Definitions

An unmanned aerial vehicle (UAV), commonly known as a drone, is an aircraft without a human pilot on board. Its flight is controlled either autonomously by computers in the vehicle, or under the remote control of a pilot on the ground or in another vehicle.

There are a wide variety of drone shapes, sizes, configurations, and characteristics. Historically, UAVs were simple remotely piloted aircraft, but autonomous control is increasingly being employed.

They are deployed predominantly for military applications, but also used in a small but growing number of civil applications, such as policing, firefighting and nonmilitary security work, such as surveillance of pipelines. UAVs are often preferred for missions that are too "dull, dirty, or dangerous" for manned aircraft.[1]

An unmanned ground vehicle (UGV) is a vehicle that operates while in contact with the ground and without an onboard human presence. UGVs can be used for many applications where it may be inconvenient, dangerous, or impossible to have a human operator present.
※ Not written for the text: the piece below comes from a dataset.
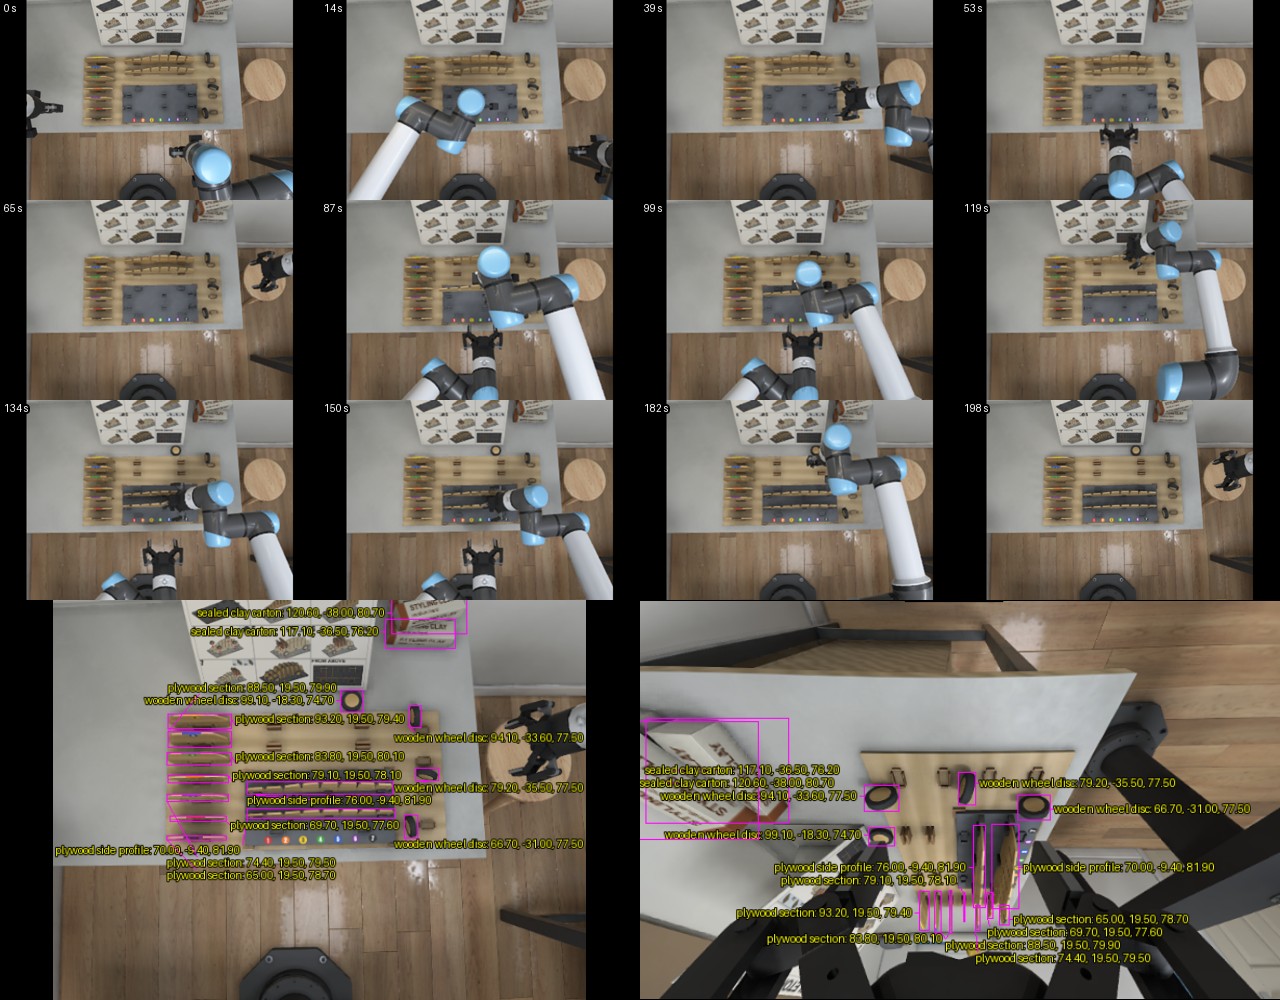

Generally, the vehicle will have a set of sensors to observe the environment, and will either autonomously make decisions about its behavior or pass the information to a human operator at a different location who will control the vehicle through teleoperation.

The UGV is the land-based counterpart to unmanned air vehicles and remotely operated under water vehicles. Unmanned robotics are being actively developed for both civilian and military use to perform a variety of dull, dirty, and dangerous activities.[2]

The term unmanned surface vehicle (USV) or autonomous surface vehicle (ASV) refers to any vehicle that operates on the surface of the water without a crew. USVs have been tested since World War II but have been largely overshadowed. This is due to the fact the USVs have been classified as Autonomous Underwater Vehicles.[3]

An autonomous underwater vehicle (AUV) is a robot which travels underwater without requiring input from an operator. AUVs constitute part of a larger group of undersea systems known as unmanned underwater vehicle a classification that includes non-autonomous remotely operated underwater vehicles (ROVs) – controlled and powered from the surface by an operator/pilot via an umbilical or using remote control. In military applications AUVs are more often referred to simply as unmanned undersea vehicles (UUVs).[4]

Drones are male honeybees. They develop from eggs that have not been fertilized, and they cannot sting, since the worker bee's stinger is a modified ovipositor (an egg laying organ).[5]

An unmanned combat air vehicle (UCAV), also known as a combat drone or drone, is an unmanned air vehicle (UAV) that is armed with weaponry and has no onboard human pilot. Currently operational drones are predominantly under real-time human control.[6]